È il 26 giugno 2006, è l’ultimo secondo di Italia- Australia, ottavi di finale del campionato mondiale di calcio. È il momento in cui Francesco Totti realizza il rigore decisivo che porta i suoi ai quarti, cristallizzando in un solo istante sogni e speranze di un popolo intero, fondendo la propria vicenda di riscatto personale con quella di milioni di persone.
Giulio Cesare
La storia di Totti e di quel rigore contro l’Australia è stata raccontata in ogni modo possibile. È una di quelle storie che si sono ormai ampiamente stabilizzate nell’immaginario collettivo, che ognuno ha ben presente nella propria mente. Come quelle fiabe che ogni bambino conosce e da cui ne rimane irrimediabilmente stregato. Soprattutto questa storia è stata celebrata in moltissimi modi e uno dei tanti omaggi al rigore del 10 azzurro è stato realizzato dal cantore per eccellenza della romanità calcistica, Antonello Venditti, che in un suo concerto allo Stadio Olimpico, la casa di Totti, ha riadattato un passaggio di un suo celebre brano, Giulio Cesare.
“Era l’anno dei mondiali quelli dell’86, Paolo Rossi era un ragazzo come noi” diventa “era l’anno dei mondiale quelli del 2006, Francesco Totti era un ragazzo come noi”. Mai omaggio fu più esemplificativo. Nella famosa canzone il cantautore romano racconta la nascita della propria coscienza politica nell’ambiente scolastico del Liceo Classico Giulio Cesare di Roma, una delle scuole più famose della Capitale.

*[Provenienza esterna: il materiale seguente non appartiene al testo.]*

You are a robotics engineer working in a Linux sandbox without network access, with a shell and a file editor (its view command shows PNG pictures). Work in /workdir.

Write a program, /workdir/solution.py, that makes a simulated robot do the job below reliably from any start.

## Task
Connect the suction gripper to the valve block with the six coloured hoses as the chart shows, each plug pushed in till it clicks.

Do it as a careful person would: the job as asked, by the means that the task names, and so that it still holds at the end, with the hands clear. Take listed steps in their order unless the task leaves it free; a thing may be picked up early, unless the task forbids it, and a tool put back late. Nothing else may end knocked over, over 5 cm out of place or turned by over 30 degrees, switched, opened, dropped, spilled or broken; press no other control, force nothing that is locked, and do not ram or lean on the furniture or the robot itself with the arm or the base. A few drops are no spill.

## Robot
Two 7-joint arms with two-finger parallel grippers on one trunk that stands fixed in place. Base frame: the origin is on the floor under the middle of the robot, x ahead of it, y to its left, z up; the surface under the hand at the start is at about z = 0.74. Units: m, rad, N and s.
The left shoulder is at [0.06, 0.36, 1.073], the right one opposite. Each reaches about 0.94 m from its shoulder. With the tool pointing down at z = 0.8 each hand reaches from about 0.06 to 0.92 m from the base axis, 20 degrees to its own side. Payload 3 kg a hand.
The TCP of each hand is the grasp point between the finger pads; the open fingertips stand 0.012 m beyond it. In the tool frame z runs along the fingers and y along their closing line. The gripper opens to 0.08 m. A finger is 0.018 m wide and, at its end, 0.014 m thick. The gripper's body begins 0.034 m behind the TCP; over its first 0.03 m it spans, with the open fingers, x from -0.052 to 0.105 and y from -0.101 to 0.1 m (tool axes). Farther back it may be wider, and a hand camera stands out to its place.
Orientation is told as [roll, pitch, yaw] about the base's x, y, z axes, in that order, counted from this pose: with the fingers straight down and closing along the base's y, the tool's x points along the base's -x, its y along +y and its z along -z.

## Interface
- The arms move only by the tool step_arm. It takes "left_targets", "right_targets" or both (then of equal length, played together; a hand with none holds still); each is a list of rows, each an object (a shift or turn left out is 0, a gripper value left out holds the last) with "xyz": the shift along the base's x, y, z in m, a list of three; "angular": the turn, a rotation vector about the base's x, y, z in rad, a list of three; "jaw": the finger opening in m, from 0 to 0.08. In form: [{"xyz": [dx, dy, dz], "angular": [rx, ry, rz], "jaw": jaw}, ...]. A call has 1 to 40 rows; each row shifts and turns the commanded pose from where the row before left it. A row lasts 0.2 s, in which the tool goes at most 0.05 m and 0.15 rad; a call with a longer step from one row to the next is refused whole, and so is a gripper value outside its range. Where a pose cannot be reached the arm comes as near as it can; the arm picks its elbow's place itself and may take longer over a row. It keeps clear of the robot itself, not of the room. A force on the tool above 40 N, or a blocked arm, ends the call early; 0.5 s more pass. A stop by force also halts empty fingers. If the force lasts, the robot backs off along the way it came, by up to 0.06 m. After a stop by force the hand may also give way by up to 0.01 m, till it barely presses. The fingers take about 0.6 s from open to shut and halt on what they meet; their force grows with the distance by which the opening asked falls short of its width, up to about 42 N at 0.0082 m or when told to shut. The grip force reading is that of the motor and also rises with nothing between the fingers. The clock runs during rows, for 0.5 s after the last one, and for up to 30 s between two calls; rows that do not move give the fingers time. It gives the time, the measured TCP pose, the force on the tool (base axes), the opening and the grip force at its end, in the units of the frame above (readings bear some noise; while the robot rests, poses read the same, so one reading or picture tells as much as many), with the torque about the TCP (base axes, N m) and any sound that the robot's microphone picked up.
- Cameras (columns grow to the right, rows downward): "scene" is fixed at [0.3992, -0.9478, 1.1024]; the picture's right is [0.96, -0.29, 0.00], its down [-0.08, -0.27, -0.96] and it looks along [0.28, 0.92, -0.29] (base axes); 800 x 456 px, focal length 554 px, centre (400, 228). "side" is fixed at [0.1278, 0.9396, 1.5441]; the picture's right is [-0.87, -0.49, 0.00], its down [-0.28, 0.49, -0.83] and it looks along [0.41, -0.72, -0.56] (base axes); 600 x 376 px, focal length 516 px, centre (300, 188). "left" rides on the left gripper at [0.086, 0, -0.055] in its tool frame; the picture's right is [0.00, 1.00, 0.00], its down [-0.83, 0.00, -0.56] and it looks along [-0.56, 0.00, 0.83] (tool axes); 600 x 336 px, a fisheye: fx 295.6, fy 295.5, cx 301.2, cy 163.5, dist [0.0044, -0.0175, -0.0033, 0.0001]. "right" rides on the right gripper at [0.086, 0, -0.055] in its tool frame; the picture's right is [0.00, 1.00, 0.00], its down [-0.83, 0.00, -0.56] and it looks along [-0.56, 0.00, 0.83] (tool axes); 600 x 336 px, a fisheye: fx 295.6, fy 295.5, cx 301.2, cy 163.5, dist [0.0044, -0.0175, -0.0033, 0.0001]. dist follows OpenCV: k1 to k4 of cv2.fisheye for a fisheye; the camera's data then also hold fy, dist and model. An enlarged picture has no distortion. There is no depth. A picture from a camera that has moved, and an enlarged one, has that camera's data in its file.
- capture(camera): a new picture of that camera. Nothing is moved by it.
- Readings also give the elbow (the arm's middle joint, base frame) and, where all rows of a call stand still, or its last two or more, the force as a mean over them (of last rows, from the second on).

Nel 1966 Venditti ha 17 anni e deve affrontare l’esame di maturità, è nel pieno della giovinezza, si sta affacciando al mondo degli adulti e in lui confluiscono quei sogni, quelle paure e quelle incertezze tipiche di quell’età tumultuosa.
In quello stesso anno in Italia e nel resto del mondo si sta spianando la strada al profluvio ideologico che verrà portato dal 1968, un vero e proprio spartiacque culturale nel panorama del XX secolo. Nel paese si diffonde una coscienza popolare intesa come forza dirompente nei confronti della tradizione e della cultura dominante, rappresentata essenzialmente dal retaggio cattolico italiano che sia emotivamente che politicamente ha contrassegnato la Repubblica italiana sino dalla sua nascita circa vent’anni prima.
“Questa rabbia che mi porta via” sta crescendo in Venditti e nei suoi coetanei, ma il ’68 a discapito delle premesse lascerà un’impronta marginale negli anni avvenire. La carica emotiva di quegli anni si rivela una bolla, incapace di assumere quella forza distruttiva che prometteva di sobbarcarsi. Ed è proprio questo l’insegnamento che il cantautore cerca di far arrivare al ragazzo dell’86, che vent’anni dopo si ritrova ad esprimere ancora quella voglia di cambiamento, a voler far sentire la propria voce.
È uno sprono a fare meglio, a tramutare quella rabbia in qualcosa di concreto. La voce del ’66 è rimasta inascoltata, Venditti nella canzone spera che finalmente, a venti anni di distanza, venga recuperata e che stavolta quella coscienza finalmente possa concretizzarsi. Anche in questo caso, però, non sarà così.
Tutta questa premessa porta a contestualizzare l’omaggio che Venditti fa al suo capitano nel suo stadio. Nel 2006 sono passati 40 anni dalla rabbia del ragazzo del Giulio Cesare che non è riuscita a trovare una forma, ma quella coscienza popolare può ancora affermarsi e concretizzarsi, stavolta però in un ambito ben diverso.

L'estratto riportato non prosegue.